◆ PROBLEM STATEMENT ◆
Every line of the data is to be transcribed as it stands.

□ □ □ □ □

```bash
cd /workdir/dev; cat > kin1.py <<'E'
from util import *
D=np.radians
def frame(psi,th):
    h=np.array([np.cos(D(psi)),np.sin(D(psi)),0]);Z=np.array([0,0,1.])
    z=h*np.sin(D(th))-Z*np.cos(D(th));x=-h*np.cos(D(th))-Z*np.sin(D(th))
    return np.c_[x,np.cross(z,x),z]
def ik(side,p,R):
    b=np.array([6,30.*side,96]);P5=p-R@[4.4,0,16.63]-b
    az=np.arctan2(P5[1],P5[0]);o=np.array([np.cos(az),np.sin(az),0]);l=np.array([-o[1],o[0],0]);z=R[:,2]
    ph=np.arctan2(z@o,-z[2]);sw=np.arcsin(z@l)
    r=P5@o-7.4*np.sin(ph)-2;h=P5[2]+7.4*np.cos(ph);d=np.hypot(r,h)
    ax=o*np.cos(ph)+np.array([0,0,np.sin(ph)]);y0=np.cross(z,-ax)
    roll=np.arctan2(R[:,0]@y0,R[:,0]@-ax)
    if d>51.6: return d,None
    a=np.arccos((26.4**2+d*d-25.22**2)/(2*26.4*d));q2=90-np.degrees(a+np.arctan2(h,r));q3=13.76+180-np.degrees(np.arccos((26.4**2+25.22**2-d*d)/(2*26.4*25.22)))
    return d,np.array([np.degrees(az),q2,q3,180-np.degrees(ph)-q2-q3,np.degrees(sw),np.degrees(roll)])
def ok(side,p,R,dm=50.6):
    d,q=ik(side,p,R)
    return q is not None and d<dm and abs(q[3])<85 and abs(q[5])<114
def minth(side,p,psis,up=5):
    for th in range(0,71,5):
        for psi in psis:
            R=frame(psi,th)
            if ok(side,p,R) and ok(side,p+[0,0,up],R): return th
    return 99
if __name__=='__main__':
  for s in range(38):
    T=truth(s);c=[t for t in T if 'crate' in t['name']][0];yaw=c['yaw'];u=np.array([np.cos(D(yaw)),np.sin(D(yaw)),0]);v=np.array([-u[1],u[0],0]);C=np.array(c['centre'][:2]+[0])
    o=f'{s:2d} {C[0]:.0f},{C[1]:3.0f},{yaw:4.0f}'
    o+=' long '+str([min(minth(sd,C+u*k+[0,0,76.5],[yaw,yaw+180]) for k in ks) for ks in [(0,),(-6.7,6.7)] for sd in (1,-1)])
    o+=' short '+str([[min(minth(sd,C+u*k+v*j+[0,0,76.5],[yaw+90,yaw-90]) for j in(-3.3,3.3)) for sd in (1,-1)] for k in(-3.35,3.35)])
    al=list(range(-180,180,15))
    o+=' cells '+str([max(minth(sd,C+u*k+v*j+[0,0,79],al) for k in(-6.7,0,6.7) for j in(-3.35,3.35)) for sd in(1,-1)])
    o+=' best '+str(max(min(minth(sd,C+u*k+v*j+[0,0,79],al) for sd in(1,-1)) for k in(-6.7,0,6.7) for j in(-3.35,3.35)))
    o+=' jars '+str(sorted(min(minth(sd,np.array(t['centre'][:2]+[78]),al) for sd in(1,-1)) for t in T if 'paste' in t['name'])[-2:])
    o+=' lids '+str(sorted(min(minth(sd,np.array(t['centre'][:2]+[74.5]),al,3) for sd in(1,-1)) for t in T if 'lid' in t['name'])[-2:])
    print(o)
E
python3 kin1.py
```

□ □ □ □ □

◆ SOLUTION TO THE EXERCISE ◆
```bash
cd /workdir/dev; cat > kin1.py <<'E'
from util import *
D=np.radians
def frame(psi,th):
    h=np.array([np.cos(D(psi)),np.sin(D(psi)),0]);Z=np.array([0,0,1.])
    z=h*np.sin(D(th))-Z*np.cos(D(th));x=-h*np.cos(D(th))-Z*np.sin(D(th))
    return np.c_[x,np.cross(z,x),z]
def ik(side,p,R):
    b=np.array([6,30.*side,96]);P5=p-R@[4.4,0,16.63]-b
    az=np.arctan2(P5[1],P5[0]);o=np.array([np.cos(az),np.sin(az),0]);l=np.array([-o[1],o[0],0]);z=R[:,2]
    ph=np.arctan2(z@o,-z[2]);sw=np.arcsin(z@l)
    r=P5@o-7.4*np.sin(ph)-2;h=P5[2]+7.4*np.cos(ph);d=np.hypot(r,h)
    ax=o*np.cos(ph)+np.array([0,0,np.sin(ph)]);y0=np.cross(z,-ax)
    roll=np.arctan2(R[:,0]@y0,R[:,0]@-ax)
    if d>51.6: return d,None
    a=np.arccos((26.4**2+d*d-25.22**2)/(2*26.4*d));q2=90-np.degrees(a+np.arctan2(h,r));q3=13.76+180-np.degrees(np.arccos((26.4**2+25.22**2-d*d)/(2*26.4*25.22)))
    return d,np.array([np.degrees(az),q2,q3,180-np.degrees(ph)-q2-q3,np.degrees(sw),np.degrees(roll)])
def ok(side,p,R,dm=50.6):
    d,q=ik(side,p,R)
    return q is not None and d<dm and abs(q[3])<85 and abs(q[5])<114
def minth(side,p,psis,up=5):
    for th in range(0,71,5):
        for psi in psis:
            R=frame(psi,th)
            if ok(side,p,R) and ok(side,p+[0,0,up],R): return th
    return 99
if __name__=='__main__':
  for s in range(38):
    T=truth(s);c=[t for t in T if 'crate' in t['name']][0];yaw=c['yaw'];u=np.array([np.cos(D(yaw)),np.sin(D(yaw)),0]);v=np.array([-u[1],u[0],0]);C=np.array(c['centre'][:2]+[0])
    o=f'{s:2d} {C[0]:.0f},{C[1]:3.0f},{yaw:4.0f}'
    o+=' long '+str([min(minth(sd,C+u*k+[0,0,76.5],[yaw,yaw+180]) for k in ks) for ks in [(0,),(-6.7,6.7)] for sd in (1,-1)])
    o+=' short '+str([[min(minth(sd,C+u*k+v*j+[0,0,76.5],[yaw+90,yaw-90]) for j in(-3.3,3.3)) for sd in (1,-1)] for k in(-3.35,3.35)])
    al=list(range(-180,180,15))
    o+=' cells '+str([max(minth(sd,C+u*k+v*j+[0,0,79],al) for k in(-6.7,0,6.7) for j in(-3.35,3.35)) for sd in(1,-1)])
    o+=' best '+str(max(min(minth(sd,C+u*k+v*j+[0,0,79],al) for sd in(1,-1)) for k in(-6.7,0,6.7) for j in(-3.35,3.35)))
    o+=' jars '+str(sorted(min(minth(sd,np.array(t['centre'][:2]+[78]),al) for sd in(1,-1)) for t in T if 'paste' in t['name'])[-2:])
    o+=' lids '+str(sorted(min(minth(sd,np.array(t['centre'][:2]+[74.5]),al,3) for sd in(1,-1)) for t in T if 'lid' in t['name'])[-2:])
    print(o)
E
python3 kin1.py
```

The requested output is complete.